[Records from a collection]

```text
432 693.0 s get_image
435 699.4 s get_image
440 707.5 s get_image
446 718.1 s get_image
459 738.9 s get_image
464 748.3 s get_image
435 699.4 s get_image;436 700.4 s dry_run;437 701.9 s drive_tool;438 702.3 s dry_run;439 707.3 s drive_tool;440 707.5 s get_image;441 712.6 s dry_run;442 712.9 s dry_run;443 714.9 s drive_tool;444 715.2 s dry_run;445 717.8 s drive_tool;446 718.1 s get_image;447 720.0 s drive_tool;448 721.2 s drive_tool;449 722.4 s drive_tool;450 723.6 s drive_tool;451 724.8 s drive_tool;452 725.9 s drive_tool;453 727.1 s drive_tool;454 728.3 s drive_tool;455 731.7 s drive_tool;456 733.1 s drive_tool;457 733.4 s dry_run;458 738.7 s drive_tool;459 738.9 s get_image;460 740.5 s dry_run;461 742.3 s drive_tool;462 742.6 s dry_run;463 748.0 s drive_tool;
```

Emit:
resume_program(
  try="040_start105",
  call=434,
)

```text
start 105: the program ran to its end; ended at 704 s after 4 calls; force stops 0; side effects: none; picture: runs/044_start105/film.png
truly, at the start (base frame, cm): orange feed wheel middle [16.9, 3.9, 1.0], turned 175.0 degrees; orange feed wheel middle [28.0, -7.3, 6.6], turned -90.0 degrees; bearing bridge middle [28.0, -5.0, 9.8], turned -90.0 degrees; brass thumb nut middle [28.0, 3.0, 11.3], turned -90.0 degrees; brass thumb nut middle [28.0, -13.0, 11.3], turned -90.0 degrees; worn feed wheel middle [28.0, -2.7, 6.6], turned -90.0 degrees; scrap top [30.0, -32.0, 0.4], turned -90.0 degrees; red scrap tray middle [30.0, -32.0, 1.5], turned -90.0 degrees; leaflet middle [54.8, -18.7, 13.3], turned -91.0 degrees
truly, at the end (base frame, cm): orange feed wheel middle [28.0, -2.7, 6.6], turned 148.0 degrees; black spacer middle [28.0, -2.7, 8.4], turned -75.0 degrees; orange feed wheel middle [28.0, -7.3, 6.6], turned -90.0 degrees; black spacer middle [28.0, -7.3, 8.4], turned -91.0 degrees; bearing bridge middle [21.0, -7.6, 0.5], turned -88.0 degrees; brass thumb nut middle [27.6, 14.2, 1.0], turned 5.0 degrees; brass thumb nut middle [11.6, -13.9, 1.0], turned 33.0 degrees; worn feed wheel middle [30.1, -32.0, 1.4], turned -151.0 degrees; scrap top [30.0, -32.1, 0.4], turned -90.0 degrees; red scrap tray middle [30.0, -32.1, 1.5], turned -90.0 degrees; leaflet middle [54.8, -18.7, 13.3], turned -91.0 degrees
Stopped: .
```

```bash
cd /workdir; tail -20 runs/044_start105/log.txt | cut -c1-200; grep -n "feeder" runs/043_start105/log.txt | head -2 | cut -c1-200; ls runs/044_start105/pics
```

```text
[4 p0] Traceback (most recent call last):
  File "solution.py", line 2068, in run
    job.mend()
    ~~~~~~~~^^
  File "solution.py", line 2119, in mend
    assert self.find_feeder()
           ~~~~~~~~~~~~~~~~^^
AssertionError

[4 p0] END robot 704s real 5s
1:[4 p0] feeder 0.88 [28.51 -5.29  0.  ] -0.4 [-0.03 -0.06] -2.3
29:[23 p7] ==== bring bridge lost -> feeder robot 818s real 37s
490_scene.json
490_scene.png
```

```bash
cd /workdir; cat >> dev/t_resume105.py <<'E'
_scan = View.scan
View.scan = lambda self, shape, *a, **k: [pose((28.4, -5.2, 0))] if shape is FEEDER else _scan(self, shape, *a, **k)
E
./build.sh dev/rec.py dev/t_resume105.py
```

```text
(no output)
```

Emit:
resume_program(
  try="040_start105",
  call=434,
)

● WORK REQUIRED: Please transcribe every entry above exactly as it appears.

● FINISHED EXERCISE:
```text
432 693.0 s get_image
435 699.4 s get_image
440 707.5 s get_image
446 718.1 s get_image
459 738.9 s get_image
464 748.3 s get_image
435 699.4 s get_image;436 700.4 s dry_run;437 701.9 s drive_tool;438 702.3 s dry_run;439 707.3 s drive_tool;440 707.5 s get_image;441 712.6 s dry_run;442 712.9 s dry_run;443 714.9 s drive_tool;444 715.2 s dry_run;445 717.8 s drive_tool;446 718.1 s get_image;447 720.0 s drive_tool;448 721.2 s drive_tool;449 722.4 s drive_tool;450 723.6 s drive_tool;451 724.8 s drive_tool;452 725.9 s drive_tool;453 727.1 s drive_tool;454 728.3 s drive_tool;455 731.7 s drive_tool;456 733.1 s drive_tool;457 733.4 s dry_run;458 738.7 s drive_tool;459 738.9 s get_image;460 740.5 s dry_run;461 742.3 s drive_tool;462 742.6 s dry_run;463 748.0 s drive_tool;
```

Emit:
resume_program(
  try="040_start105",
  call=434,
)

```text
start 105: the program ran to its end; ended at 704 s after 4 calls; force stops 0; side effects: none; picture: runs/044_start105/film.png
truly, at the start (base frame, cm): orange feed wheel middle [16.9, 3.9, 1.0], turned 175.0 degrees; orange feed wheel middle [28.0, -7.3, 6.6], turned -90.0 degrees; bearing bridge middle [28.0, -5.0, 9.8], turned -90.0 degrees; brass thumb nut middle [28.0, 3.0, 11.3], turned -90.0 degrees; brass thumb nut middle [28.0, -13.0, 11.3], turned -90.0 degrees; worn feed wheel middle [28.0, -2.7, 6.6], turned -90.0 degrees; scrap top [30.0, -32.0, 0.4], turned -90.0 degrees; red scrap tray middle [30.0, -32.0, 1.5], turned -90.0 degrees; leaflet middle [54.8, -18.7, 13.3], turned -91.0 degrees
truly, at the end (base frame, cm): orange feed wheel middle [28.0, -2.7, 6.6], turned 148.0 degrees; black spacer middle [28.0, -2.7, 8.4], turned -75.0 degrees; orange feed wheel middle [28.0, -7.3, 6.6], turned -90.0 degrees; black spacer middle [28.0, -7.3, 8.4], turned -91.0 degrees; bearing bridge middle [21.0, -7.6, 0.5], turned -88.0 degrees; brass thumb nut middle [27.6, 14.2, 1.0], turned 5.0 degrees; brass thumb nut middle [11.6, -13.9, 1.0], turned 33.0 degrees; worn feed wheel middle [30.1, -32.0, 1.4], turned -151.0 degrees; scrap top [30.0, -32.1, 0.4], turned -90.0 degrees; red scrap tray middle [30.0, -32.1, 1.5], turned -90.0 degrees; leaflet middle [54.8, -18.7, 13.3], turned -91.0 degrees
Stopped: .
```

```bash
cd /workdir; tail -20 runs/044_start105/log.txt | cut -c1-200; grep -n "feeder" runs/043_start105/log.txt | head -2 | cut -c1-200; ls runs/044_start105/pics
```

```text
[4 p0] Traceback (most recent call last):
  File "solution.py", line 2068, in run
    job.mend()
    ~~~~~~~~^^
  File "solution.py", line 2119, in mend
    assert self.find_feeder()
           ~~~~~~~~~~~~~~~~^^
AssertionError

[4 p0] END robot 704s real 5s
1:[4 p0] feeder 0.88 [28.51 -5.29  0.  ] -0.4 [-0.03 -0.06] -2.3
29:[23 p7] ==== bring bridge lost -> feeder robot 818s real 37s
490_scene.json
490_scene.png
```

```bash
cd /workdir; cat >> dev/t_resume105.py <<'E'
_scan = View.scan
View.scan = lambda self, shape, *a, **k: [pose((28.4, -5.2, 0))] if shape is FEEDER else _scan(self, shape, *a, **k)
E
./build.sh dev/rec.py dev/t_resume105.py
```

```text
(no output)
```

Emit:
resume_program(
  try="040_start105",
  call=434,
)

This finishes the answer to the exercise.